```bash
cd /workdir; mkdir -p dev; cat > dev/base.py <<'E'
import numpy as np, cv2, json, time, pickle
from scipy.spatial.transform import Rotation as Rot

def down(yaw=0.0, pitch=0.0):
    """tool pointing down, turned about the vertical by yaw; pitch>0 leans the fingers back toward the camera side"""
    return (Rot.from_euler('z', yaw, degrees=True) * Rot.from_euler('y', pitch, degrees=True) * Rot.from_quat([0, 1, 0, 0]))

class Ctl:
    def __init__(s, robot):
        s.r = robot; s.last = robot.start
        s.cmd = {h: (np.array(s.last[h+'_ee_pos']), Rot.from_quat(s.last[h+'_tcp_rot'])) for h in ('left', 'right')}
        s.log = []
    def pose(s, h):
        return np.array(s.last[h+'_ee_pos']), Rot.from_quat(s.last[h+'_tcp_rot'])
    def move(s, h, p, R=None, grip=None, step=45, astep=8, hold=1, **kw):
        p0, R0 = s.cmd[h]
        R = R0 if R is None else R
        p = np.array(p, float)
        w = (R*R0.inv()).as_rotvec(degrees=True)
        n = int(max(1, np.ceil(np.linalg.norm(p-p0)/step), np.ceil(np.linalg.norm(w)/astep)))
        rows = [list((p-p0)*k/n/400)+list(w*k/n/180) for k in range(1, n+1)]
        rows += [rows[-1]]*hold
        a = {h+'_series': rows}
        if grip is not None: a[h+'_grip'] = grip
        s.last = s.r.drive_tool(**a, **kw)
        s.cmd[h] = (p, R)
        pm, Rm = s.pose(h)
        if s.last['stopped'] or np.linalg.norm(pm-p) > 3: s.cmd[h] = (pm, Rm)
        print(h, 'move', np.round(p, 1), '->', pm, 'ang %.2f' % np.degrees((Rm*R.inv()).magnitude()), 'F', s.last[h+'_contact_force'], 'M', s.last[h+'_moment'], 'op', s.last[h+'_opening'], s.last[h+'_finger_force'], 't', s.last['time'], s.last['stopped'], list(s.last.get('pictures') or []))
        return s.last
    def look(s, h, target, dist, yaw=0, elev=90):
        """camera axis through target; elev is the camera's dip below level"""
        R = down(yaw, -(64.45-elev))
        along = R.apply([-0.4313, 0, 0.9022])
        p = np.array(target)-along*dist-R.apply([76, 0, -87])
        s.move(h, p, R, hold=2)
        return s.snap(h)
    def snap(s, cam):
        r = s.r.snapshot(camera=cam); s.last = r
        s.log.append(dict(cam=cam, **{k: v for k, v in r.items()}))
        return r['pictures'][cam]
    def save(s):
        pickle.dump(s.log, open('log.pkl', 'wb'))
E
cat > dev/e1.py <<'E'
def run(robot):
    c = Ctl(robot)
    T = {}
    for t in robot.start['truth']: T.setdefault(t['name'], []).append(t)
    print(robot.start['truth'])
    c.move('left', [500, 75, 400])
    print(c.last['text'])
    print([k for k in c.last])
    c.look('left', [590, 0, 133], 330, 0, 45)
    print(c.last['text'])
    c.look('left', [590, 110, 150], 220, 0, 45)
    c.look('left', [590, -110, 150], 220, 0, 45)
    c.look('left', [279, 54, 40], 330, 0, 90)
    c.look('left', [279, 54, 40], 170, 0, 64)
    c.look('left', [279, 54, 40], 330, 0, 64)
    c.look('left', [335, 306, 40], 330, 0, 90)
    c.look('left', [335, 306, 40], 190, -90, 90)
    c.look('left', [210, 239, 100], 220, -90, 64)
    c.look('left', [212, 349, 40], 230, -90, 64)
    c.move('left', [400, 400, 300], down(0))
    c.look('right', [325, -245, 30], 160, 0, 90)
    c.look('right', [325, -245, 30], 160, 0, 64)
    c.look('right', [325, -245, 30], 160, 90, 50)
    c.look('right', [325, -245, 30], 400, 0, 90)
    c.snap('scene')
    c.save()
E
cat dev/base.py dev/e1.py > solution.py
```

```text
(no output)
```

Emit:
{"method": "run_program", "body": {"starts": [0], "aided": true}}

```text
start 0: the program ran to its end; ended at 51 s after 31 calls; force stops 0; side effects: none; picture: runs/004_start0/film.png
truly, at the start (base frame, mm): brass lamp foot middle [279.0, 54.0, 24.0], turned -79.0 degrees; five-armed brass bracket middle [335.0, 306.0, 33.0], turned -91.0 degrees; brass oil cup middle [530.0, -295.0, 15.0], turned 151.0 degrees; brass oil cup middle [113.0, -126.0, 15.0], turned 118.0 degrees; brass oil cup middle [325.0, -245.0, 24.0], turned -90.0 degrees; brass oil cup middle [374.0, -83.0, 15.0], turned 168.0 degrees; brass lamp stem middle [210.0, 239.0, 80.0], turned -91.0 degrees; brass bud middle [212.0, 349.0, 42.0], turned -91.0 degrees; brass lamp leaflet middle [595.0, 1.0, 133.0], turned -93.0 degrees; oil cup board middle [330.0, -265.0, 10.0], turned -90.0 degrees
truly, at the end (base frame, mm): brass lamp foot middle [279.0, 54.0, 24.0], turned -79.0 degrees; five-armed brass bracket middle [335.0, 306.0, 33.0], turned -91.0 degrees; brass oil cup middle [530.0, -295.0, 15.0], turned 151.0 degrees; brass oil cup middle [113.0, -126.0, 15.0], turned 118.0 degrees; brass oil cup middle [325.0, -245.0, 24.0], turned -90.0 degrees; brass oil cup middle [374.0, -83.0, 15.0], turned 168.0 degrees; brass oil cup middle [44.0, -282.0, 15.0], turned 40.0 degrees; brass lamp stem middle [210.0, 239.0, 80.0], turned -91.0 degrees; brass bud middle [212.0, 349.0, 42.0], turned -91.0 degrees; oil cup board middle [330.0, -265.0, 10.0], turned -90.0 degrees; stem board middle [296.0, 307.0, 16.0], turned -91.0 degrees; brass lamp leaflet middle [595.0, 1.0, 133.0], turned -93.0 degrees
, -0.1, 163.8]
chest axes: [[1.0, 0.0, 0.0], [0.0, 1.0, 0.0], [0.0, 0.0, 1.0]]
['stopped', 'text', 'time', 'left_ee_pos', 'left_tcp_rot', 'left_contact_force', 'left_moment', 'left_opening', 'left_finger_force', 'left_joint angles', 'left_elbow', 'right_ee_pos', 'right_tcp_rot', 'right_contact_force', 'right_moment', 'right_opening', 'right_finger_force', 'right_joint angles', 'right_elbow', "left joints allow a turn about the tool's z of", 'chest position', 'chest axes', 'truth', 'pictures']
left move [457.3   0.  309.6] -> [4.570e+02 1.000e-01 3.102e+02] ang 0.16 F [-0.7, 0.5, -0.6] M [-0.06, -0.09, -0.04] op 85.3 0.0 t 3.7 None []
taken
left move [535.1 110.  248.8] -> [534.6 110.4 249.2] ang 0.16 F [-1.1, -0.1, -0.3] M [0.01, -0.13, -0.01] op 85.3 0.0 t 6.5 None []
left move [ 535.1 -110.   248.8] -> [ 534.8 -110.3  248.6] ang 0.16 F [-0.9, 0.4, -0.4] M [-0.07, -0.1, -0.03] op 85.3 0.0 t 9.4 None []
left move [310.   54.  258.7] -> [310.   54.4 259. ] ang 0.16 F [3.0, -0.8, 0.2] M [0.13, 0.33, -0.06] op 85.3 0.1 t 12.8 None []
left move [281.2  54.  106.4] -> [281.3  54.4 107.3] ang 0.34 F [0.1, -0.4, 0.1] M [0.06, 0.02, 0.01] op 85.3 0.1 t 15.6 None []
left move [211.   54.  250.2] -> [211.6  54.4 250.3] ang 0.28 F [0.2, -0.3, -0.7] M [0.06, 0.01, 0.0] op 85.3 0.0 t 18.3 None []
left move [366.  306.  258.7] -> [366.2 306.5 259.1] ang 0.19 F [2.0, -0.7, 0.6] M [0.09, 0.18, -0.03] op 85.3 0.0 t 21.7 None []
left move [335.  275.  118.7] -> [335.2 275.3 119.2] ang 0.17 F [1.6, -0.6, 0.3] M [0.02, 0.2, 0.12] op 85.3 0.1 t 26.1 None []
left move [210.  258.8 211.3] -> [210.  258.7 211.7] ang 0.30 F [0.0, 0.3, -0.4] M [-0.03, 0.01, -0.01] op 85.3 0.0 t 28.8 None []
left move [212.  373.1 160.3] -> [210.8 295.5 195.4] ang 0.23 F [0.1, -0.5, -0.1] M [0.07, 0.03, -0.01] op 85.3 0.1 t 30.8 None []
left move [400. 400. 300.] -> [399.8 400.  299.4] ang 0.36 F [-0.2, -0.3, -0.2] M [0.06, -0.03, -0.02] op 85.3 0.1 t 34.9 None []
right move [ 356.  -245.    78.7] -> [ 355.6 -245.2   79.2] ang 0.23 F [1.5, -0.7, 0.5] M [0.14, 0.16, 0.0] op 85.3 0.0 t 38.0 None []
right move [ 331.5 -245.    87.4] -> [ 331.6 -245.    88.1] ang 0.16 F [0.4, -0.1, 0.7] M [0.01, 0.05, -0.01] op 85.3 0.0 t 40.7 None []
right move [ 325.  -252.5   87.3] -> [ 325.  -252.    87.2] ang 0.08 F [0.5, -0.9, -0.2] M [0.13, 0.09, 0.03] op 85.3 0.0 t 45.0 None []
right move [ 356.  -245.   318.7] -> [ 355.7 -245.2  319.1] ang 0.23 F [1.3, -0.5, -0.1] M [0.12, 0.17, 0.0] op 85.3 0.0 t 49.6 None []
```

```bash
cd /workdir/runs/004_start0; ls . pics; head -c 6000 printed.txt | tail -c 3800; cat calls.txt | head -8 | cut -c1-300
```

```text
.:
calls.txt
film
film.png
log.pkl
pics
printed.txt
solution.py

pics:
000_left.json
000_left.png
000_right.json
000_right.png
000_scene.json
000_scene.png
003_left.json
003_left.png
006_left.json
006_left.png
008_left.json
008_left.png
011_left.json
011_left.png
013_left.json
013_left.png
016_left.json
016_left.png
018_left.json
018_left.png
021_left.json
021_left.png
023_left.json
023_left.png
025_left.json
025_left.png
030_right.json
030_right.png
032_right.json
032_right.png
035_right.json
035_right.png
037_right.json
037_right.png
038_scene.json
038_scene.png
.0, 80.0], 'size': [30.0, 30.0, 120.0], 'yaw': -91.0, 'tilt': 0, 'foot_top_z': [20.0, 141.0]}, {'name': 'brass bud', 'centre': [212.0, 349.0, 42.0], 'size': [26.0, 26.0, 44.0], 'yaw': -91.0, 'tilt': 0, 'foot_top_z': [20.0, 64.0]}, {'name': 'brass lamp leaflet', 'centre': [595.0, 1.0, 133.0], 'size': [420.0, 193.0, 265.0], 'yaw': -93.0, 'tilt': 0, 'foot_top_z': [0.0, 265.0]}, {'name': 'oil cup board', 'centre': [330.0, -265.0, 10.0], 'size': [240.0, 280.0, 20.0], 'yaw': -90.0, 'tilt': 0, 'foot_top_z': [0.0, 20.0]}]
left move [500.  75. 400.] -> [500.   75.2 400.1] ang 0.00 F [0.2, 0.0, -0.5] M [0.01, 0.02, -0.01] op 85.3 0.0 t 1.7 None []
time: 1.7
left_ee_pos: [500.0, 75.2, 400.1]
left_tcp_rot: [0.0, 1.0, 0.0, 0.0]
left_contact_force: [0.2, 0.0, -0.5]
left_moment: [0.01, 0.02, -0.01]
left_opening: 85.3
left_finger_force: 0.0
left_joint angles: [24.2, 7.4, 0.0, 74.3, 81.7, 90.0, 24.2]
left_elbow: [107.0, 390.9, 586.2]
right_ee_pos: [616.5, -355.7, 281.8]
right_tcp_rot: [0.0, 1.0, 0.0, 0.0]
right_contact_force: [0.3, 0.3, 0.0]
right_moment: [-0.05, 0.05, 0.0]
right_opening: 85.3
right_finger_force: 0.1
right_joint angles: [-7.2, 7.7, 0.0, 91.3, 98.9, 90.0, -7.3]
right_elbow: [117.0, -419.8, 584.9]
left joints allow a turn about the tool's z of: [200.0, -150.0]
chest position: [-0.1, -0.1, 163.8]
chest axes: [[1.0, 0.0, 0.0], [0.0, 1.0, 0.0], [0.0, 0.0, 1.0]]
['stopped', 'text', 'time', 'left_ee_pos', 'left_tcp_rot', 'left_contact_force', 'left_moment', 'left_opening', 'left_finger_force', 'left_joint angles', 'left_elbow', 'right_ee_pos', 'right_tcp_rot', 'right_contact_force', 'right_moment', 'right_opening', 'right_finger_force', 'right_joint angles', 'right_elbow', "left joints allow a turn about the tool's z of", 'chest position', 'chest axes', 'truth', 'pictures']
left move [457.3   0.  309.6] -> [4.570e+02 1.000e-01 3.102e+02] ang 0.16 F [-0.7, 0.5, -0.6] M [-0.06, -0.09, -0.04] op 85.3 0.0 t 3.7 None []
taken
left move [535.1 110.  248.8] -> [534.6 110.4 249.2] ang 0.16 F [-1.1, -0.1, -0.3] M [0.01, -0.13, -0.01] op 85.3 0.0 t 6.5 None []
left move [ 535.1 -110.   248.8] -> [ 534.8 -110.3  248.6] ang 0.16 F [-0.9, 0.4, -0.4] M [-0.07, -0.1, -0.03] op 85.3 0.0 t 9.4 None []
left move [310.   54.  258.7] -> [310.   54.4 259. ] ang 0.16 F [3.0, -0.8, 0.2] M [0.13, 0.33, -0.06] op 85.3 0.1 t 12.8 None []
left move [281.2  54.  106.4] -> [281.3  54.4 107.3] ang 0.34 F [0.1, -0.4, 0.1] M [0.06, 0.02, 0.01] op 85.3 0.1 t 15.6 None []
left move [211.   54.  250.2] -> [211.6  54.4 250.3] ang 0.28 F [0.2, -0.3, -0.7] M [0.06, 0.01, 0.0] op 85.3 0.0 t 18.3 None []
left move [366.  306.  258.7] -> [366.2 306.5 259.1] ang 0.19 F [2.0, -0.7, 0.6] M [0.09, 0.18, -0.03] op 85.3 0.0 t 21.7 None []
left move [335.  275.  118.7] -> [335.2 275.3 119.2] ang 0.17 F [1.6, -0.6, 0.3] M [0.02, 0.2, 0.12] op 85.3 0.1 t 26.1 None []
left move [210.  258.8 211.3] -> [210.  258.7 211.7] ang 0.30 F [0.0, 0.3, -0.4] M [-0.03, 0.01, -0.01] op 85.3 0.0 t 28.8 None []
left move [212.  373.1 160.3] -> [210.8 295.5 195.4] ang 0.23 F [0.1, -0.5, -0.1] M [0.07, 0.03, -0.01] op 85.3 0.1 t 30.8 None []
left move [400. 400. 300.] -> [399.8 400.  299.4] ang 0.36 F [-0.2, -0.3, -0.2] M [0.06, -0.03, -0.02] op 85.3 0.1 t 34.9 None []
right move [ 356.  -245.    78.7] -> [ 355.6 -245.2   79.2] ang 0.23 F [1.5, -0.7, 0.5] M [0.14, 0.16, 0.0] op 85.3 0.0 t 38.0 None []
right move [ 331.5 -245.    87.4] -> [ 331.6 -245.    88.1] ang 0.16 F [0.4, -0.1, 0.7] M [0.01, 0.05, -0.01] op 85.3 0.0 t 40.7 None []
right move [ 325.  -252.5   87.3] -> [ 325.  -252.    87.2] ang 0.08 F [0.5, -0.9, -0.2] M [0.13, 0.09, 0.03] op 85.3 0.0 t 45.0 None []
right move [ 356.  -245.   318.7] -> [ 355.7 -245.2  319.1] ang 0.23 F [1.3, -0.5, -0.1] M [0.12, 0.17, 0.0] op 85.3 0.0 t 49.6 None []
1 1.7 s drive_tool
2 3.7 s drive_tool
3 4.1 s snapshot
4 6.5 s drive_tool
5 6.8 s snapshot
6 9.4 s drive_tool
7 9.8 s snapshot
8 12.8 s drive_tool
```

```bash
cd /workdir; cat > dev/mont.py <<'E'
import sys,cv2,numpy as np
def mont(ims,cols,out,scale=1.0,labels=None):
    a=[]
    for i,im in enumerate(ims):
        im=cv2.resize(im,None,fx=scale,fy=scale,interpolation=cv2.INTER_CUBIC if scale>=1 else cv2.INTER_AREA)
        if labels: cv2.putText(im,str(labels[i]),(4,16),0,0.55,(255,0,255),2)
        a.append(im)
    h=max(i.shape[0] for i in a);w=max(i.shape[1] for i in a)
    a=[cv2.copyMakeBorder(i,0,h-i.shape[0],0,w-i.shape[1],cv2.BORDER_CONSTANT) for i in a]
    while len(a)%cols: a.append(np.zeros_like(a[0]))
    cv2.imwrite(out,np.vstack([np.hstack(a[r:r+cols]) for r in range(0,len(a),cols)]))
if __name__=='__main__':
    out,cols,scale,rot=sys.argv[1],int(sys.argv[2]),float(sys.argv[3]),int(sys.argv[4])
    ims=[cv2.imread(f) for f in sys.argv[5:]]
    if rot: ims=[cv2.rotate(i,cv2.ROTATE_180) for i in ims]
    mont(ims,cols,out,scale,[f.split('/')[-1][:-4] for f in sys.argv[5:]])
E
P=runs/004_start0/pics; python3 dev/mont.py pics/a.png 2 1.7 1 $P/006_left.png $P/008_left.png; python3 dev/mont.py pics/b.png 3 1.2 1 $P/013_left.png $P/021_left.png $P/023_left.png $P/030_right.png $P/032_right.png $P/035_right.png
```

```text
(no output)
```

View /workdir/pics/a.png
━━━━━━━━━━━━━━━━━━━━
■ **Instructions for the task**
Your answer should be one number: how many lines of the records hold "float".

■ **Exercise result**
2